Maple Leafs’ Nazem Kadri suspended for remainder of first round

Nazem Kadri took exception to Jake DeBrusk’s hit on Patrick Marleau and responded with a cross-check resulting in him being ejected from the game.

TORONTO – If the Toronto Maple Leafs are to advance past the Boston Bruins, they’ll have to do so without Nazem Kadri.

Toronto’s third-line centre was suspended for the remainder of the first round by the NHL’s department of player safety Monday evening for delivering a dangerous cross-check to the head of Bruins forward Jake DeBrusk.

Kadri was also assessed a five-minute major penalty and a game misconduct for his actions in Saturday’s 4-1 Game 2 loss in Boson.

DeBrusk left the game and said he underwent “a couple tests” but will play Monday.

Kadri’s status as a four-time repeat offender factored into the length of the suspension, specifically his similar cross-check on Detroit’s Luke Glendening on April 2, 2016.

The decision was determined after a lengthy hearing in New York, which both Kadri and Leafs president Brendan Shanahan attended.

“Obviously, any time you put yourself in a situation where someone else gets to decide your future, it’s probably not a good thing in anything you do in life,” head coach Mike Babcock said Monday.

“Naz is a good player and an important guy on our team. It’s just [like] he’s injured — move on.”

William Nylander will assume Kadri’s position in the middle of the third line, between Connor Brown and Patrick Marleau.

“He’s got to play hard,” Babcock said of Nylander. “It’s real simple, the team that played the hardest won Game 1, and the team that played the hardest won Game 2.”

Kadri’s cross-check was in retaliation for a DeBrusk knee-on-knee hit that had gone unpenalized earlier in the game, as well as a borderline check of Marleau near the benches.

“This is not a hockey play. Instead, this is a player retaliating against an opponent by using his stick as a weapon to make forceful and direct head contact,” according to the NHL-released suspension video. “Players are simply not permitted to flagrantly violate league playing rules because they feel the retribution is justified.”

The flexible length of this suspension (between three and five games) is unusual — but not unprecedented — in that typically player safety sets its bans to a fixed number to games, regardless of when it occurs in the playoff series.

The only similar occurrence took place during the 2013 Western Conference semifinals, when San Jose’s Raffi Torres was suspended for the remainder of the series following his illegal Game 1 check on L.A.’s Jarret Stoll.

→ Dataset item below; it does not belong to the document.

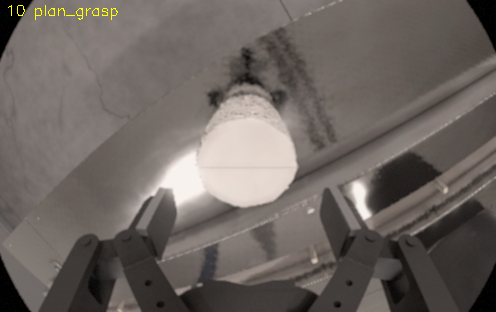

Kadri was also suspended during the 2018 Leafs-Bruins series for a high, retaliatory hit, on Tommy Wingels, for which he was banned three games.

“Naz is an emotional guy. He plays with his heart on his sleeve. Passionate,” Zach Hyman said. “Sticks up for his teammates. He’s a good teammate.”

Veteran winger Tyler Ennis draws into the lineup and takes Brown’s spot on the fourth line to make up for Kadri’s absence.

Game 3 of the tied series goes Monday night at Scotiabank Arena.